Q. Do you have any thoughts on why lead and bis-2-ethylhexylphthalate measured in crumb rubber were different than concentrations of these compounds measured in crumb coming from the recycling plants? Because lead is a heavy metal that has a very high settling velocity, could the increase be because the concentration increases over the years as other lighter compounds volatilize?
A few chemicals [e.g., lead and bis(2-ethylhexyl) phthalate] had higher average concentrations in samples from synthetic turf fields when compared to recycling plants. Additional research would be required before the Agency could answer these questions.
Q. Can you describe the exposure pathway modeling anticipated to be issued from Part 2 of the study?
Exposure pathway modeling for inhalation, ingestion, and dermal exposures is being performed for several chemicals, covering a range of chemical and physical properties, using data from the literature and data from both the tire crumb rubber characterization and exposure characterization studies.
Q. Because the effects of many of these compounds are simply not known - how can you state that exposure to a compound with unknown effects is in fact low?
The study was designed to characterize the tire crumb rubber and present information on potential exposure. The document describes these results and conclusions. It is not and does not purport to speak to effects.
One or more toxicity reference values was identified for 167 (about 47%) of the 355 chemical compounds potentially associated with recycled tire crumb rubber as reported in the Literature Review and Gaps Analysis. See Section 5 of the Part 1 report for more information.
Q. What about the tire crumb rubber impacts on creeks, rivers and groundwater? Has that been studied, or, for example, releases from landfills?
Examination of ecological endpoints was out of scope for this study.
Q. Is EPA studying the broader impact of tire wear into the environment from auto tire wear, presumably much smaller particles that are distributed throughout the environment?
This tire crumb rubber characterization study does not study the broader impacts of tire wear, but EPA’s Office of Research and Development has conducted research over the last few years to characterize tire wear from on-road motor vehicles (e.g., see the SPECIATE database).

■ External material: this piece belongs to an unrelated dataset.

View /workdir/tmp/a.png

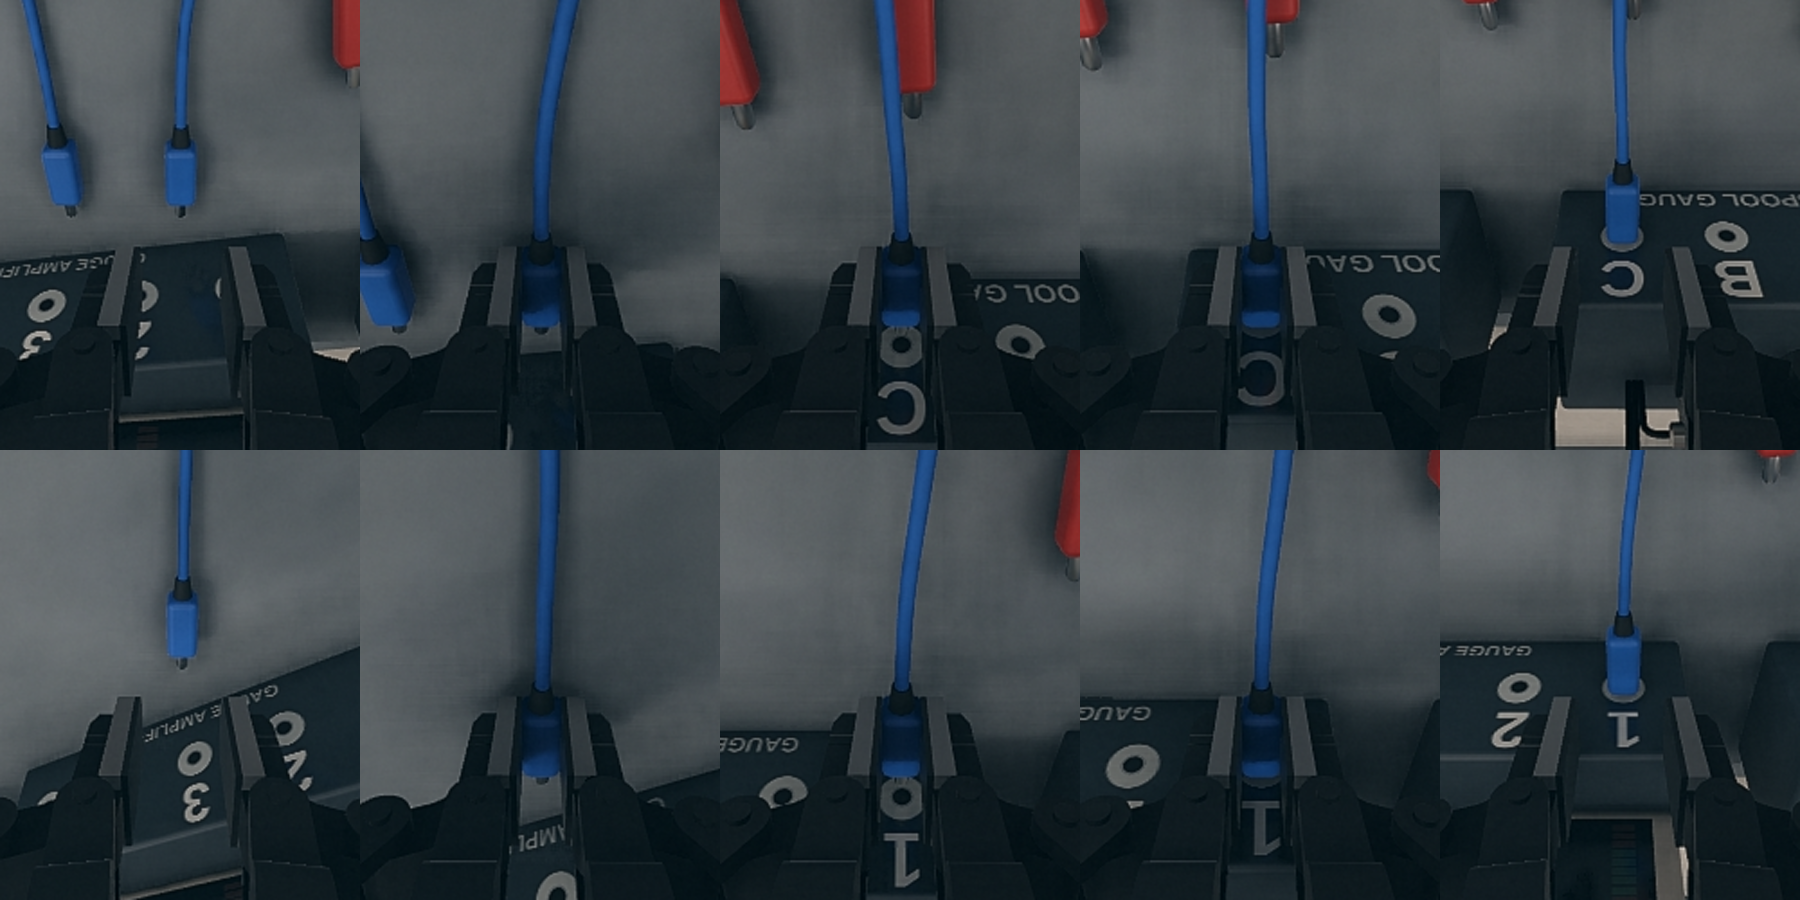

Q. Previous literature studies have shown that particle size of tire crumb particles impacts the leaching of metals and organics. Have you considered this in your study?
Bioaccessibility testing was performed on tire crumb rubber samples collected directly from fields, including the entire range of particle sizes that was present.
Q. Was there any characterization of the tire crumb and their emissions in the presence of UV light and heat, not just heat?
Emission experiments did not include application of UV radiation.
Q. During the particle characterization, was the composition of the particulate matter assessed such as non-volatile organics?
We did not perform analyses of non-volatile organic chemicals; tests were conducted only for VOCs and SVOCs.
Q. Can anything be grown in the soil beneath synthetic turf fields after they are removed? Or are they dead zones? What happens to the "recycled" tire crumb rubber when the field is disposed?
We do not have the answer to these questions as they were outside of the scope of the study.